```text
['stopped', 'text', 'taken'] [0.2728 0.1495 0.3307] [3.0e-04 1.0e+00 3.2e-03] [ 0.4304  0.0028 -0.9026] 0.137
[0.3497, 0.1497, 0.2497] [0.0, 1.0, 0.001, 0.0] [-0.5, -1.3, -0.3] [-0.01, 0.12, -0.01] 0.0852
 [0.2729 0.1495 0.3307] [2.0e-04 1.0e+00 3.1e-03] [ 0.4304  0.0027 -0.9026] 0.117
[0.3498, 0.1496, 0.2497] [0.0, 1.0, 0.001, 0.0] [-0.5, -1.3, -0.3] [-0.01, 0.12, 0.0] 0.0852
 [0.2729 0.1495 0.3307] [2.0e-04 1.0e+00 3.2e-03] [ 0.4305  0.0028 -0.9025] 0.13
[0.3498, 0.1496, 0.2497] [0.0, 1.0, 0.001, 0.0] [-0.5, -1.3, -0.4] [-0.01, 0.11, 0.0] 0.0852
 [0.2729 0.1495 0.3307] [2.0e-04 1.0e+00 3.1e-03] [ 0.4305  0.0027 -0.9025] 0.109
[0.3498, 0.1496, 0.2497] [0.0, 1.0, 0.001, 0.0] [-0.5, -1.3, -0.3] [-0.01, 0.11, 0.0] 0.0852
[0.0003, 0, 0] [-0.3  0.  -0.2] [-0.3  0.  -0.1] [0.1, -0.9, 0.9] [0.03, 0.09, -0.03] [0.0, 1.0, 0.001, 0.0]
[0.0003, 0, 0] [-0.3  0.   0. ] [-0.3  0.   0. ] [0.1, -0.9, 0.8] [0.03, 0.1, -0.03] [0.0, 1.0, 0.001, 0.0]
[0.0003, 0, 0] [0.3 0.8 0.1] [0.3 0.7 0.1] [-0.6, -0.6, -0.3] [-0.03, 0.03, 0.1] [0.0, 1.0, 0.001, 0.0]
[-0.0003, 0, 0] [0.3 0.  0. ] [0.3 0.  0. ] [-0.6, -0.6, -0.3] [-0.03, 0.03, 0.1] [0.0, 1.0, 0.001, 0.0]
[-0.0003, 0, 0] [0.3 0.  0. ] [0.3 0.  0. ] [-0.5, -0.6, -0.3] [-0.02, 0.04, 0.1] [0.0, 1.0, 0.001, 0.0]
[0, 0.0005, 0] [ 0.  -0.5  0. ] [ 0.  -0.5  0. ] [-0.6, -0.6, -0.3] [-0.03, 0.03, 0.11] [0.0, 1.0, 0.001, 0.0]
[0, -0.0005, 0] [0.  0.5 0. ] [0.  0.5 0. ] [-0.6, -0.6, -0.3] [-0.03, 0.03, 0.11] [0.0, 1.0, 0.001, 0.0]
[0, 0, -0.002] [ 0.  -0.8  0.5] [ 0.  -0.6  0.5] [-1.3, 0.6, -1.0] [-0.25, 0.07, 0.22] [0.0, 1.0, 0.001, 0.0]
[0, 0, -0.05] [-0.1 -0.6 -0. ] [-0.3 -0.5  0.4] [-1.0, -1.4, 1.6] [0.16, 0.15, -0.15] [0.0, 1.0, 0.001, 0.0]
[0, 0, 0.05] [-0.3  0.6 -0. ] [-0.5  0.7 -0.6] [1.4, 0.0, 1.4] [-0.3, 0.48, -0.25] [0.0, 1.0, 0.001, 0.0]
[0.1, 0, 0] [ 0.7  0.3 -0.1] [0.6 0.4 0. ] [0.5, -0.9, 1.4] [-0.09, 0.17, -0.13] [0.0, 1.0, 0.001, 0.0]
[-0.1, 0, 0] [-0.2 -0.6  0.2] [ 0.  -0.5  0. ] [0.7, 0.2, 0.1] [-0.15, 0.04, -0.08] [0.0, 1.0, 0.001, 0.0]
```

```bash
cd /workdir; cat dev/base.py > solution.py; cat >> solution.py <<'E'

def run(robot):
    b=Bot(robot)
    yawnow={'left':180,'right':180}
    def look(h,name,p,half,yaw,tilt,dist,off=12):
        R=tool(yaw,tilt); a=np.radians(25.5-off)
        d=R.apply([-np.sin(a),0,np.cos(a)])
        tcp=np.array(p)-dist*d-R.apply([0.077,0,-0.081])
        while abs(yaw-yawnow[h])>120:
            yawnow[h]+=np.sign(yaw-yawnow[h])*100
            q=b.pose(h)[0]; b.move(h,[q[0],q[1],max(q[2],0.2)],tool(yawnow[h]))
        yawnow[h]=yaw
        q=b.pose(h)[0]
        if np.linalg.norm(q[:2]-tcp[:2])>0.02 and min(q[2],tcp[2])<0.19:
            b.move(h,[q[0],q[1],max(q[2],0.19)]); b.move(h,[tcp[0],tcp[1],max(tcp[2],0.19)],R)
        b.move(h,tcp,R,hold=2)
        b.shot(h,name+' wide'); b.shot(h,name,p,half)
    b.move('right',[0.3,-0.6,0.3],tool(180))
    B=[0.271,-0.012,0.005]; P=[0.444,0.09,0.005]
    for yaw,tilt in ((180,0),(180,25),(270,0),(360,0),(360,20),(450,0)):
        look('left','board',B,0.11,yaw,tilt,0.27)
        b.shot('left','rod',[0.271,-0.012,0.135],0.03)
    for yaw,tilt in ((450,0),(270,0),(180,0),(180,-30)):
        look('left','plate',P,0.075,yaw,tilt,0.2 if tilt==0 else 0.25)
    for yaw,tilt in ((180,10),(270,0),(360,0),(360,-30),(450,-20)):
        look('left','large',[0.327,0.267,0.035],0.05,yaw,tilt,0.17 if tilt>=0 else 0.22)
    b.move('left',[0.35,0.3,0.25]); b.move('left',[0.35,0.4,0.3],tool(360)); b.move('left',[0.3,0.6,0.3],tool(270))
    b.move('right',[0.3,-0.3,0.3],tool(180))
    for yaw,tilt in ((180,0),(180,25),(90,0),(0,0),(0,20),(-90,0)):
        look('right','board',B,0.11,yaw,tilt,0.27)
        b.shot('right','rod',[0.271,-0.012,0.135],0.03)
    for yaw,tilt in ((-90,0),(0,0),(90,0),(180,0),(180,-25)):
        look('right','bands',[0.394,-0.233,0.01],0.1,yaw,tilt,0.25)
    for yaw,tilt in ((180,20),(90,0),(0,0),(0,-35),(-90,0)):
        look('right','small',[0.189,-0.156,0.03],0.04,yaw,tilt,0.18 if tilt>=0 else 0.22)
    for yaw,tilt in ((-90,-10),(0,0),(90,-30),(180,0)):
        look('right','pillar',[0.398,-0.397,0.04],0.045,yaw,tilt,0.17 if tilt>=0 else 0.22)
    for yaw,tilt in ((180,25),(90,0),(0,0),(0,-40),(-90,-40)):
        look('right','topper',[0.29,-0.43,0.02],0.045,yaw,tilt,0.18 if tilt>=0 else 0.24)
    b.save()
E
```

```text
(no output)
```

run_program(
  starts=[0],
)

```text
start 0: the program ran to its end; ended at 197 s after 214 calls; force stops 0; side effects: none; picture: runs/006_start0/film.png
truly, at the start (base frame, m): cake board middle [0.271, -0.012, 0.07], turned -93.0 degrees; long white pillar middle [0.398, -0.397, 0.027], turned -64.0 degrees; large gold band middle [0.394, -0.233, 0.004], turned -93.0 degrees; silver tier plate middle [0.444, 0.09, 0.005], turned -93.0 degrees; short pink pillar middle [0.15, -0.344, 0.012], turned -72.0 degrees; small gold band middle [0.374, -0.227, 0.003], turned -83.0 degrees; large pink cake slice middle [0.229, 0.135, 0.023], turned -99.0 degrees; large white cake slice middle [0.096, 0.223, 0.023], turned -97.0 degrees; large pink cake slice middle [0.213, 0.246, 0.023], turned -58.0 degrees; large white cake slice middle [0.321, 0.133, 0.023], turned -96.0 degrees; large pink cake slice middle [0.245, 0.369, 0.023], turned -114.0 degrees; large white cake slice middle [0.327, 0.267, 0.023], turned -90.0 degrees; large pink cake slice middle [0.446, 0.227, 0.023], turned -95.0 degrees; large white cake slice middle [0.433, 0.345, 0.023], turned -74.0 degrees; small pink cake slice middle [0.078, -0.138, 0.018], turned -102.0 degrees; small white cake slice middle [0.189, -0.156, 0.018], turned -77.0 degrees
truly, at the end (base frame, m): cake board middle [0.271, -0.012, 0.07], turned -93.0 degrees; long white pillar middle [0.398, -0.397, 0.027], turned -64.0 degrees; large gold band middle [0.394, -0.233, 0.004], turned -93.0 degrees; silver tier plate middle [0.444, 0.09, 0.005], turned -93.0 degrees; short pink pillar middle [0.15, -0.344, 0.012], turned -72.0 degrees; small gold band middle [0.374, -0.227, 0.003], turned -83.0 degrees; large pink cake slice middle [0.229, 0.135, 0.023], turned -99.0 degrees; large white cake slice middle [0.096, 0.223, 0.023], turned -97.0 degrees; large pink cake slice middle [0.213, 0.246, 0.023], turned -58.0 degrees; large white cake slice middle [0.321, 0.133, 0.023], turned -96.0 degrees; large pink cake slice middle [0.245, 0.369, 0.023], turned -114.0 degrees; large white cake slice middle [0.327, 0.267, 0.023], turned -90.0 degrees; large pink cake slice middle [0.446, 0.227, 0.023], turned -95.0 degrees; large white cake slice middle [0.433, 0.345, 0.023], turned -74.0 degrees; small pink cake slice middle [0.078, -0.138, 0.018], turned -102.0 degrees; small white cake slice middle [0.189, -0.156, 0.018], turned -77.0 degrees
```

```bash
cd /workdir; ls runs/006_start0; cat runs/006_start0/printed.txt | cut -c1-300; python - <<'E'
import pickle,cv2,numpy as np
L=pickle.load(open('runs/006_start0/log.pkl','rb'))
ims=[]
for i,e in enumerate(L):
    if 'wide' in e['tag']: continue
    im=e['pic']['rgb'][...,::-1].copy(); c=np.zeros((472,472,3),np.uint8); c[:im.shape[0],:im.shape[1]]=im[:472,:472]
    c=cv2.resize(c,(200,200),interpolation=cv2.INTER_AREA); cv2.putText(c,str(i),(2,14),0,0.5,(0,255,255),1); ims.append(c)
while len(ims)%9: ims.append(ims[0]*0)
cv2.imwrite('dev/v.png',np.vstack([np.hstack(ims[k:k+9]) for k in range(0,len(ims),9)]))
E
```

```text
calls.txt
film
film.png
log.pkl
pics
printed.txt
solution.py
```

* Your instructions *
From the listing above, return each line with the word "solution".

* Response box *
cd /workdir; cat dev/base.py > solution.py; cat >> solution.py <<'E'
solution.py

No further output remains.